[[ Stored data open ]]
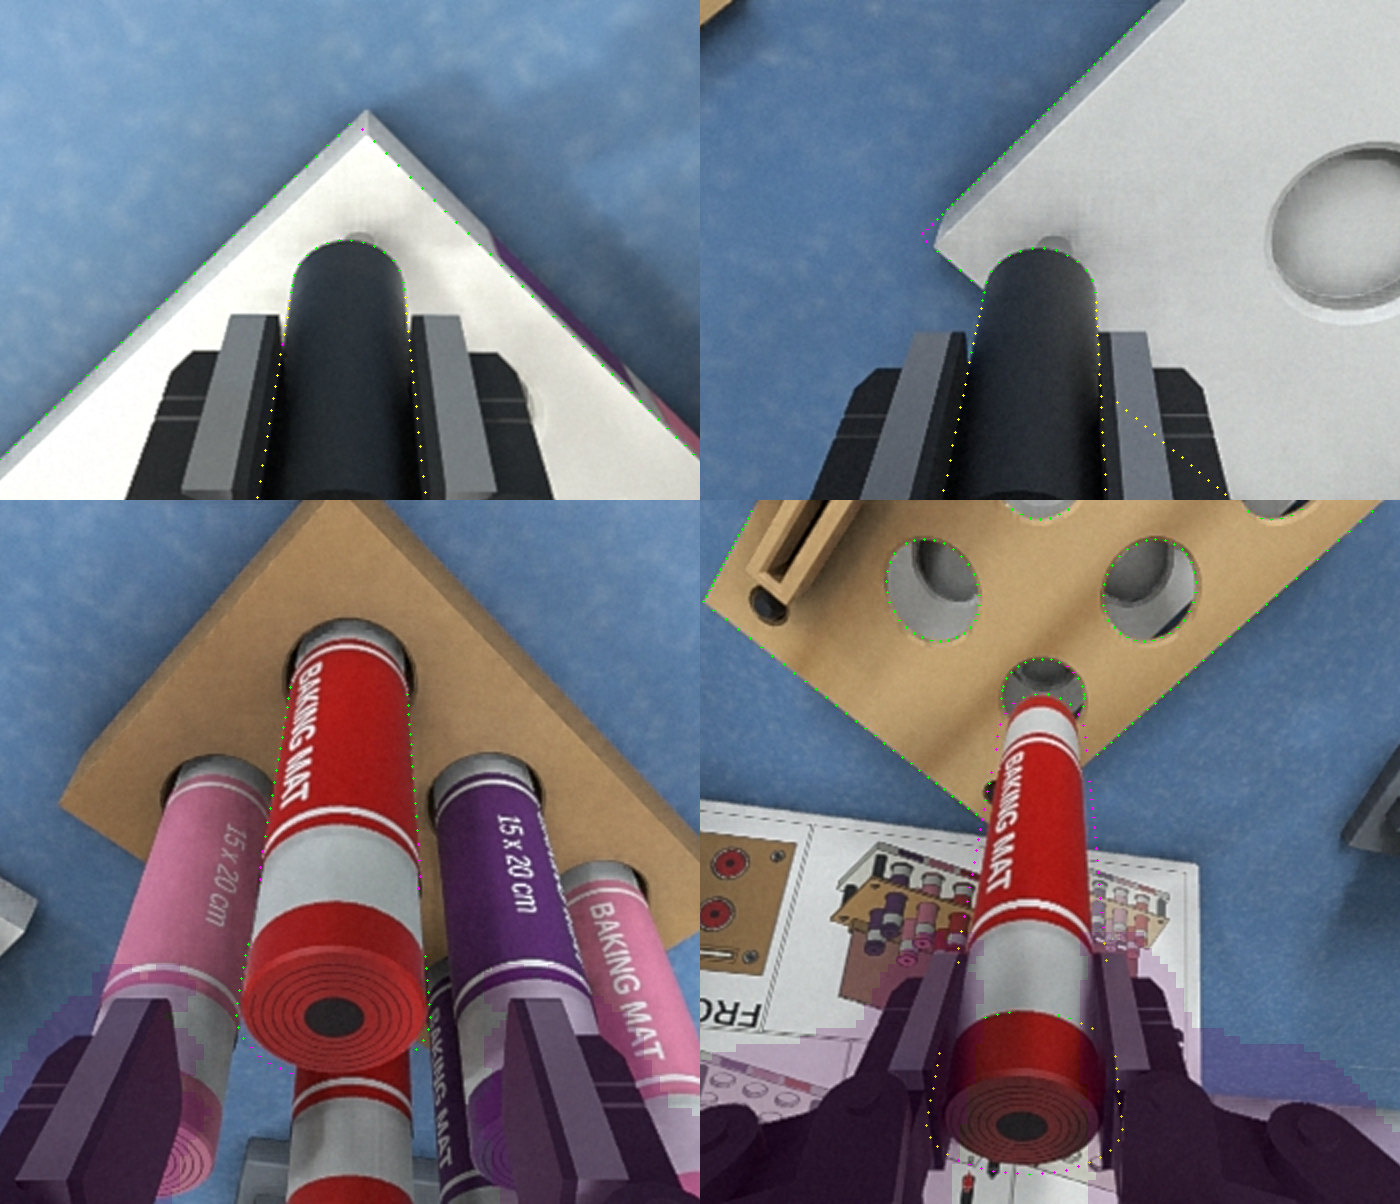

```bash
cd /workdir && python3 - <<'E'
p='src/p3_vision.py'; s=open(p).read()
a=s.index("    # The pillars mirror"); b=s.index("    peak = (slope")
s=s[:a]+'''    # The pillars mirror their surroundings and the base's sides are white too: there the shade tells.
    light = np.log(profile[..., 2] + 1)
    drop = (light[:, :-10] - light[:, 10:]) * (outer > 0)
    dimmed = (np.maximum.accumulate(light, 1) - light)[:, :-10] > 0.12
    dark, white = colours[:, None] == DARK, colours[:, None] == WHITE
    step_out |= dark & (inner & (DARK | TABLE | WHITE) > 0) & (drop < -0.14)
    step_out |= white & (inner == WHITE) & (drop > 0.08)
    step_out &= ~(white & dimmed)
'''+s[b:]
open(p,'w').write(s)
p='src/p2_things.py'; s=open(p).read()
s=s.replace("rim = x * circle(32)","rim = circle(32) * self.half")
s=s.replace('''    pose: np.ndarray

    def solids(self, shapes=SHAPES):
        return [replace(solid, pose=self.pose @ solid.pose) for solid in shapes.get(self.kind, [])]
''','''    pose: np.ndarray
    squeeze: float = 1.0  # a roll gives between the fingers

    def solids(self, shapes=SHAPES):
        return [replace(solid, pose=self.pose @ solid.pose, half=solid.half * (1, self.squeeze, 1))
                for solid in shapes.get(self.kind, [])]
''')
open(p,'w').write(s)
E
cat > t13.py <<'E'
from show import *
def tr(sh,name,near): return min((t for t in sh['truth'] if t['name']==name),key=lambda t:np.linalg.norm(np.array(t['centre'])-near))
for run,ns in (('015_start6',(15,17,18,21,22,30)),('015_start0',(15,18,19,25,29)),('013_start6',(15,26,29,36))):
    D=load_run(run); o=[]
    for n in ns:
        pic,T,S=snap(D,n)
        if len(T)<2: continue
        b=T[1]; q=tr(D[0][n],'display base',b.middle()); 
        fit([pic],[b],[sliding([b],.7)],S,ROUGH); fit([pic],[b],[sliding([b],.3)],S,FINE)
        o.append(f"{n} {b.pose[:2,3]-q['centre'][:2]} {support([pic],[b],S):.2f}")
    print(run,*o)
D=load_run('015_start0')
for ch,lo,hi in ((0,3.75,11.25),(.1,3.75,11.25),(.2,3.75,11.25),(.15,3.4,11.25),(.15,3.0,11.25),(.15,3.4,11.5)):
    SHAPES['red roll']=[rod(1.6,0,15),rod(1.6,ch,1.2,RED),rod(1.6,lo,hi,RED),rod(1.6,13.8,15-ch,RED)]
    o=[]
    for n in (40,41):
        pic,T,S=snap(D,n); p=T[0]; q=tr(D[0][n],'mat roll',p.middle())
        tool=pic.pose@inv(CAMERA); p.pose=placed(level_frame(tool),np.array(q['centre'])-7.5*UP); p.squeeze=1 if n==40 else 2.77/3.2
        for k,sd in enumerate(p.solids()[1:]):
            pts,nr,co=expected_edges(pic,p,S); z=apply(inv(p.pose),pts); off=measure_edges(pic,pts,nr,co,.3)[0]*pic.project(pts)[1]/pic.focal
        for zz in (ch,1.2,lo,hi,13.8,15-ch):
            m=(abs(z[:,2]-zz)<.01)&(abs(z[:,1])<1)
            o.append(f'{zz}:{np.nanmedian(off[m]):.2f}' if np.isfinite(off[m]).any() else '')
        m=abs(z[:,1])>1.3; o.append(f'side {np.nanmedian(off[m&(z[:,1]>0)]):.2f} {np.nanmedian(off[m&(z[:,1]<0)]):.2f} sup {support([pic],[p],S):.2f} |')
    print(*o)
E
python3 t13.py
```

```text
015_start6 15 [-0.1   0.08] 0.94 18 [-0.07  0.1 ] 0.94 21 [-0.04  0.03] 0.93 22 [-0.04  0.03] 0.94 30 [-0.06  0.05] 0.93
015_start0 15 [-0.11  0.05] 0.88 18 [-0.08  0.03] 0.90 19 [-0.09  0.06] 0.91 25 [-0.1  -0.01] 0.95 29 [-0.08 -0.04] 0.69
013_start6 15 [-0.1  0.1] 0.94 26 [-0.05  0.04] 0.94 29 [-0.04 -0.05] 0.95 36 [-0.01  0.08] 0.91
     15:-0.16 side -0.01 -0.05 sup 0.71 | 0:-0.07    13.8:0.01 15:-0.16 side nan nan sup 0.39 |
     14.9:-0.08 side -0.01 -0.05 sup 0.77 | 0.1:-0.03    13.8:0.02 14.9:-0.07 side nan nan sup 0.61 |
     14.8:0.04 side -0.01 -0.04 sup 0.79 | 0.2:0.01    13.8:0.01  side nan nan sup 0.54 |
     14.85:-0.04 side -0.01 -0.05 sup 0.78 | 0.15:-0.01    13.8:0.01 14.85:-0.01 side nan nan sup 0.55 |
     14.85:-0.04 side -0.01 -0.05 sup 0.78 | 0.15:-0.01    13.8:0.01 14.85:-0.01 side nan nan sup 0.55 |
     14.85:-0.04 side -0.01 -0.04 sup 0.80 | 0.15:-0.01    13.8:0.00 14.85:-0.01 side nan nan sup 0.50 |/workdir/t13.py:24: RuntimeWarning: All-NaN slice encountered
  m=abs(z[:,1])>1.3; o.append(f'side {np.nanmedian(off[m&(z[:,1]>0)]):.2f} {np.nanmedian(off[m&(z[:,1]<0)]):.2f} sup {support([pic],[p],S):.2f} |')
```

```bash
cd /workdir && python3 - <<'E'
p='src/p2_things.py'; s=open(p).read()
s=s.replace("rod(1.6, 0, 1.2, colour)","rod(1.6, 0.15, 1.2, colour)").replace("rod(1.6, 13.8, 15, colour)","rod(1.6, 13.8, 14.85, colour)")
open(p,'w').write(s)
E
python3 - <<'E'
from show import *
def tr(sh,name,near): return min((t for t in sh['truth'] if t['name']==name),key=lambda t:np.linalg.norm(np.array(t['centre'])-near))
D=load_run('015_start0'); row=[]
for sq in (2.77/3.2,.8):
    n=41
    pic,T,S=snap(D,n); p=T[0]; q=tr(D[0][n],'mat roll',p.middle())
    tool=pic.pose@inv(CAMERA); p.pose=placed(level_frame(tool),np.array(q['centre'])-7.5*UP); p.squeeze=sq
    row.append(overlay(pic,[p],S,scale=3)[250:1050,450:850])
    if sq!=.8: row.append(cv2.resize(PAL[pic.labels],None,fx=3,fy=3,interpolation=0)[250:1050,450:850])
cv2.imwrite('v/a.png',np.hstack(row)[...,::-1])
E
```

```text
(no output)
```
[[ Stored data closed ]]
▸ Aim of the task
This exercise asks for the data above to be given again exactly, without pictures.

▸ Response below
```bash
cd /workdir && python3 - <<'E'
p='src/p3_vision.py'; s=open(p).read()
a=s.index("    # The pillars mirror"); b=s.index("    peak = (slope")
s=s[:a]+'''    # The pillars mirror their surroundings and the base's sides are white too: there the shade tells.
    light = np.log(profile[..., 2] + 1)
    drop = (light[:, :-10] - light[:, 10:]) * (outer > 0)
    dimmed = (np.maximum.accumulate(light, 1) - light)[:, :-10] > 0.12
    dark, white = colours[:, None] == DARK, colours[:, None] == WHITE
    step_out |= dark & (inner & (DARK | TABLE | WHITE) > 0) & (drop < -0.14)
    step_out |= white & (inner == WHITE) & (drop > 0.08)
    step_out &= ~(white & dimmed)
'''+s[b:]
open(p,'w').write(s)
p='src/p2_things.py'; s=open(p).read()
s=s.replace("rim = x * circle(32)","rim = circle(32) * self.half")
s=s.replace('''    pose: np.ndarray

    def solids(self, shapes=SHAPES):
        return [replace(solid, pose=self.pose @ solid.pose) for solid in shapes.get(self.kind, [])]
''','''    pose: np.ndarray
    squeeze: float = 1.0  # a roll gives between the fingers

    def solids(self, shapes=SHAPES):
        return [replace(solid, pose=self.pose @ solid.pose, half=solid.half * (1, self.squeeze, 1))
                for solid in shapes.get(self.kind, [])]
''')
open(p,'w').write(s)
E
cat > t13.py <<'E'
from show import *
def tr(sh,name,near): return min((t for t in sh['truth'] if t['name']==name),key=lambda t:np.linalg.norm(np.array(t['centre'])-near))
for run,ns in (('015_start6',(15,17,18,21,22,30)),('015_start0',(15,18,19,25,29)),('013_start6',(15,26,29,36))):
    D=load_run(run); o=[]
    for n in ns:
        pic,T,S=snap(D,n)
        if len(T)<2: continue
        b=T[1]; q=tr(D[0][n],'display base',b.middle()); 
        fit([pic],[b],[sliding([b],.7)],S,ROUGH); fit([pic],[b],[sliding([b],.3)],S,FINE)
        o.append(f"{n} {b.pose[:2,3]-q['centre'][:2]} {support([pic],[b],S):.2f}")
    print(run,*o)
D=load_run('015_start0')
for ch,lo,hi in ((0,3.75,11.25),(.1,3.75,11.25),(.2,3.75,11.25),(.15,3.4,11.25),(.15,3.0,11.25),(.15,3.4,11.5)):
    SHAPES['red roll']=[rod(1.6,0,15),rod(1.6,ch,1.2,RED),rod(1.6,lo,hi,RED),rod(1.6,13.8,15-ch,RED)]
    o=[]
    for n in (40,41):
        pic,T,S=snap(D,n); p=T[0]; q=tr(D[0][n],'mat roll',p.middle())
        tool=pic.pose@inv(CAMERA); p.pose=placed(level_frame(tool),np.array(q['centre'])-7.5*UP); p.squeeze=1 if n==40 else 2.77/3.2
        for k,sd in enumerate(p.solids()[1:]):
            pts,nr,co=expected_edges(pic,p,S); z=apply(inv(p.pose),pts); off=measure_edges(pic,pts,nr,co,.3)[0]*pic.project(pts)[1]/pic.focal
        for zz in (ch,1.2,lo,hi,13.8,15-ch):
            m=(abs(z[:,2]-zz)<.01)&(abs(z[:,1])<1)
            o.append(f'{zz}:{np.nanmedian(off[m]):.2f}' if np.isfinite(off[m]).any() else '')
        m=abs(z[:,1])>1.3; o.append(f'side {np.nanmedian(off[m&(z[:,1]>0)]):.2f} {np.nanmedian(off[m&(z[:,1]<0)]):.2f} sup {support([pic],[p],S):.2f} |')
    print(*o)
E
python3 t13.py
```

```text
015_start6 15 [-0.1   0.08] 0.94 18 [-0.07  0.1 ] 0.94 21 [-0.04  0.03] 0.93 22 [-0.04  0.03] 0.94 30 [-0.06  0.05] 0.93
015_start0 15 [-0.11  0.05] 0.88 18 [-0.08  0.03] 0.90 19 [-0.09  0.06] 0.91 25 [-0.1  -0.01] 0.95 29 [-0.08 -0.04] 0.69
013_start6 15 [-0.1  0.1] 0.94 26 [-0.05  0.04] 0.94 29 [-0.04 -0.05] 0.95 36 [-0.01  0.08] 0.91
     15:-0.16 side -0.01 -0.05 sup 0.71 | 0:-0.07    13.8:0.01 15:-0.16 side nan nan sup 0.39 |
     14.9:-0.08 side -0.01 -0.05 sup 0.77 | 0.1:-0.03    13.8:0.02 14.9:-0.07 side nan nan sup 0.61 |
     14.8:0.04 side -0.01 -0.04 sup 0.79 | 0.2:0.01    13.8:0.01  side nan nan sup 0.54 |
     14.85:-0.04 side -0.01 -0.05 sup 0.78 | 0.15:-0.01    13.8:0.01 14.85:-0.01 side nan nan sup 0.55 |
     14.85:-0.04 side -0.01 -0.05 sup 0.78 | 0.15:-0.01    13.8:0.01 14.85:-0.01 side nan nan sup 0.55 |
     14.85:-0.04 side -0.01 -0.04 sup 0.80 | 0.15:-0.01    13.8:0.00 14.85:-0.01 side nan nan sup 0.50 |/workdir/t13.py:24: RuntimeWarning: All-NaN slice encountered
  m=abs(z[:,1])>1.3; o.append(f'side {np.nanmedian(off[m&(z[:,1]>0)]):.2f} {np.nanmedian(off[m&(z[:,1]<0)]):.2f} sup {support([pic],[p],S):.2f} |')
```

```bash
cd /workdir && python3 - <<'E'
p='src/p2_things.py'; s=open(p).read()
s=s.replace("rod(1.6, 0, 1.2, colour)","rod(1.6, 0.15, 1.2, colour)").replace("rod(1.6, 13.8, 15, colour)","rod(1.6, 13.8, 14.85, colour)")
open(p,'w').write(s)
E
python3 - <<'E'
from show import *
def tr(sh,name,near): return min((t for t in sh['truth'] if t['name']==name),key=lambda t:np.linalg.norm(np.array(t['centre'])-near))
D=load_run('015_start0'); row=[]
for sq in (2.77/3.2,.8):
    n=41
    pic,T,S=snap(D,n); p=T[0]; q=tr(D[0][n],'mat roll',p.middle())
    tool=pic.pose@inv(CAMERA); p.pose=placed(level_frame(tool),np.array(q['centre'])-7.5*UP); p.squeeze=sq
    row.append(overlay(pic,[p],S,scale=3)[250:1050,450:850])
    if sq!=.8: row.append(cv2.resize(PAL[pic.labels],None,fx=3,fy=3,interpolation=0)[250:1050,450:850])
cv2.imwrite('v/a.png',np.hstack(row)[...,::-1])
E
```

```text
(no output)
```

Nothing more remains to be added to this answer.